As the years go by, the two women follow separate paths in marriage, motherhood, and their careers - Akorfa in international development in the USA, and Selasi as a successful restaurant owner in Accra. Their lives seem as far apart as the miles that divide them, but when Akorfa's father dies, she returns home to Ghana and unexpectedly bumps into Selasi. It is a meeting that provokes a bitter outburst of recriminations, and forces them to confront the secrets that bind them.

Nightbloom is a powerful and thought-provoking novel that has quite rightly earned its place among the longlisted titles of this year's Women's Prize for Fiction. The story unfurls in a very clever way, starting with Akorfa's narrative in the first half of the book, and then flipping perspective to Selasi's point of view for the second half. This deliberately leads you down a path of looking at their relationship in a particular way, before everything gets tipped on its head in a 'there are two sides to every story' kind of way.

Medie's writing is a delight, and she examines a spectacular array of themes around different facets of power, responsibility, prejudice, systemic racism, corruption, and culture shock through the stories of these two women, via intelligent plotlines far too complex to delve into in a short review - especially given their geographical locations in societies that are both broken in a number of profound ways. 

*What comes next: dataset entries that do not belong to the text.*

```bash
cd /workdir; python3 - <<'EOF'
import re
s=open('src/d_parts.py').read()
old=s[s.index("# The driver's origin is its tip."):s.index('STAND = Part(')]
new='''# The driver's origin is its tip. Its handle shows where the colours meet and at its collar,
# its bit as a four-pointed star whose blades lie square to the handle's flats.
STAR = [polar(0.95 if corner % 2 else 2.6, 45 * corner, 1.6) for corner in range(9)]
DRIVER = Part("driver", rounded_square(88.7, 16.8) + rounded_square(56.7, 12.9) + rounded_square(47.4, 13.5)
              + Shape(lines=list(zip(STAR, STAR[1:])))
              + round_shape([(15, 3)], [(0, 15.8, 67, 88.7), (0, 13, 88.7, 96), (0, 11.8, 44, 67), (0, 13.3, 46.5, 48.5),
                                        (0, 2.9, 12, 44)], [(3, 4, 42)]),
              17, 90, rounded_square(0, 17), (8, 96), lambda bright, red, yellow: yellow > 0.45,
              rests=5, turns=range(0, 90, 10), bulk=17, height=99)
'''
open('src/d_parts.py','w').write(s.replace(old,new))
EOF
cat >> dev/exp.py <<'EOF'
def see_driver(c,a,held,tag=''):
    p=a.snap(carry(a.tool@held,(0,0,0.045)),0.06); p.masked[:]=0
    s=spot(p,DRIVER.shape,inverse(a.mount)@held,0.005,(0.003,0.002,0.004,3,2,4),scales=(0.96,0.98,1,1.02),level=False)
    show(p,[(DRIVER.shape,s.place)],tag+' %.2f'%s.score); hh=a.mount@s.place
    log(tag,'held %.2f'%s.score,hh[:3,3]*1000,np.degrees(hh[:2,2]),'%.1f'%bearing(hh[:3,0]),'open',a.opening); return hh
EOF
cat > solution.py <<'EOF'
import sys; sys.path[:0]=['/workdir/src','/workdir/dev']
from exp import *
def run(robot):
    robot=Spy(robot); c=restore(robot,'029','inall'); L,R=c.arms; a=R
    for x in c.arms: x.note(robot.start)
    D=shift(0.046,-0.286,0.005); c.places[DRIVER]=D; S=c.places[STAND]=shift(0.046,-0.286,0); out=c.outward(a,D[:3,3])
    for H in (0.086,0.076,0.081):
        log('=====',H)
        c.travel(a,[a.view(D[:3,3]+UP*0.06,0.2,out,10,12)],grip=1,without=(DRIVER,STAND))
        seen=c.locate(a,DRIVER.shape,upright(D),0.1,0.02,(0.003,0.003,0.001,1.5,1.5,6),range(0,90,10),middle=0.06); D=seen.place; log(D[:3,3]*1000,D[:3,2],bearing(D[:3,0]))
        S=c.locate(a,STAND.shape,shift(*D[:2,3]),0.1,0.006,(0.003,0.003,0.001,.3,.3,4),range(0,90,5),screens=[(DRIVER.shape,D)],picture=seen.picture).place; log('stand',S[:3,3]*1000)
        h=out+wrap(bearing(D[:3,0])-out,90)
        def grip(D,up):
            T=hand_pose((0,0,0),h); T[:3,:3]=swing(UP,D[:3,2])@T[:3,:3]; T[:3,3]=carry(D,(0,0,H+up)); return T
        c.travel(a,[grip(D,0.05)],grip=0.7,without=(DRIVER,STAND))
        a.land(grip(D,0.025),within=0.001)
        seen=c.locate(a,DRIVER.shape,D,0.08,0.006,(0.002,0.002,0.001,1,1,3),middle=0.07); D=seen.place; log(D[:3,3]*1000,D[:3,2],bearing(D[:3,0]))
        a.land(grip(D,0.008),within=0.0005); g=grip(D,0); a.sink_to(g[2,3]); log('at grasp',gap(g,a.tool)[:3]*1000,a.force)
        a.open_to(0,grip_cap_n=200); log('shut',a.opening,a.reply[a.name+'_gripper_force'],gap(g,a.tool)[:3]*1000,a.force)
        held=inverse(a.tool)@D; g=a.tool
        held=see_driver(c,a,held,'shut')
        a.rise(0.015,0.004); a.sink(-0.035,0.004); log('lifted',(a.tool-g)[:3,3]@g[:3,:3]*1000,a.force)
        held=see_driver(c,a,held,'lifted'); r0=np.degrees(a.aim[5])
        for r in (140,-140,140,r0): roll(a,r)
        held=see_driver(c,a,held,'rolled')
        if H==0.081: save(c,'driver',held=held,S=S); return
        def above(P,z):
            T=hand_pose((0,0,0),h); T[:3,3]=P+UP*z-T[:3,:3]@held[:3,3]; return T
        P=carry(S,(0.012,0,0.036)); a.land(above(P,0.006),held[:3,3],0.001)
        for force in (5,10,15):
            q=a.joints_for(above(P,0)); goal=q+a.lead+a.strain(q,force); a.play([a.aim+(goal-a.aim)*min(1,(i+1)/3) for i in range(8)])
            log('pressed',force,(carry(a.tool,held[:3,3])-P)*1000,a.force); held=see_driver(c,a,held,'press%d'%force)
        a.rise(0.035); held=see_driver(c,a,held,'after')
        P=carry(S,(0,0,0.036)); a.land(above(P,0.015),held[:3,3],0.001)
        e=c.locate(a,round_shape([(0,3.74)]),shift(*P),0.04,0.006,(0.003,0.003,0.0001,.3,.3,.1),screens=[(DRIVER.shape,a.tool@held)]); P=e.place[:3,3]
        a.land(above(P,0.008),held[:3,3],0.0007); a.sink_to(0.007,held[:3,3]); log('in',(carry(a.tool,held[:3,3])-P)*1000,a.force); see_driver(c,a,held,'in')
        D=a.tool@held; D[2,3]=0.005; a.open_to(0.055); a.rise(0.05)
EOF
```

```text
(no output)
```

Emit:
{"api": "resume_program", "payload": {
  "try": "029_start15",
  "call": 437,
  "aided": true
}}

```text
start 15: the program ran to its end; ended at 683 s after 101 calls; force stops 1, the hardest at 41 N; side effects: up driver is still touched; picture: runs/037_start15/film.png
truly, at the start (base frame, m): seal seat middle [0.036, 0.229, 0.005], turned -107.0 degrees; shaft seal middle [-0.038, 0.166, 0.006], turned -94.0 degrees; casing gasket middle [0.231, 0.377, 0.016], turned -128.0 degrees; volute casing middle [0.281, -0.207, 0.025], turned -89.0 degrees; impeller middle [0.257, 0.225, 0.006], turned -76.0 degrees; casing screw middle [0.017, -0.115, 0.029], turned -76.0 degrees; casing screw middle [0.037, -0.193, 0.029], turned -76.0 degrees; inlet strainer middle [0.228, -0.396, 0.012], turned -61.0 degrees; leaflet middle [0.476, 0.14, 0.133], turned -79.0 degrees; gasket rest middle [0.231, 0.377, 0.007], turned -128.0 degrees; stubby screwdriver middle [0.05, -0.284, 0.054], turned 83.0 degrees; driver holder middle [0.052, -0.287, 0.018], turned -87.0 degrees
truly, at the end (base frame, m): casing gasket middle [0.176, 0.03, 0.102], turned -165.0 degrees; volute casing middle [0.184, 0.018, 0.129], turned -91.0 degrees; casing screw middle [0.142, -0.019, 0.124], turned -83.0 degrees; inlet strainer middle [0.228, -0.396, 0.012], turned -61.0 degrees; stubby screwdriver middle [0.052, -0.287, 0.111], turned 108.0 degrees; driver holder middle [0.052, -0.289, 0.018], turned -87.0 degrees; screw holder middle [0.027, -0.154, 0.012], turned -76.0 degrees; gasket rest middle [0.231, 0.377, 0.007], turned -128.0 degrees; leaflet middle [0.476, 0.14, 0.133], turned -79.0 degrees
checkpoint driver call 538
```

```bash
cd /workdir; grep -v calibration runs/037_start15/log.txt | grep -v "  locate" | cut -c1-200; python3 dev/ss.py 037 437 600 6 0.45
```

But what really pulls you into this novel, and keeps you turning the pages all the way to surprise conclusion, is how Medie writes about the far more intimate details of the shifting relationship between the two women. She beautifully explores how the tangled threads of close female friendship can be divided by complicated family dynamics and the rawness of perceived slights, and then bound tightly back together by shared experiences of trauma. 

This is a fascinating book, full of cultural detail about Ghana. Medie immerses you completely in the lives of each of these women in turn and leaves you to make up your own mind about the rights and wrongs of their actions and what happened between them, although it is Selasi's astonishing strength of character that shines out for me. 

Like any book that addresses weighty issues there are no easy answers when it comes to the shape of the future they face at its conclusion, but I think Medie makes the right choices about where this story goes, and she leaves you with some interesting things to ponder about fighting against pressure to remain silent about abuse and corruption. I thoroughly enjoyed it.  

Nightbloom is available to buy now in hardcover, ebook and audio formats.

Thank you to Oneworld for sending me a copy of this book in return for an honest review.

About the author:

Peace Adzo Medie’s debut novel, His Only Wife, was a New York Times Book Review Editors' Choice, a New York Times Notable Book of 2020, and a Time Magazine Must-Read Book of 2020. It was also a Reese’s Book Club pick. Her book, Global Norms and Local Action: The Campaigns to End Violence Against Women in Africa, was published by Oxford University Press in 2020. 

She has won numerous awards for her scholarship and has held several fellowships, including the Oxford-Princeton Global Leaders Fellowship. She holds a PhD in public and international affairs from the University of Pittsburgh and a BA in geography from the University of Ghana.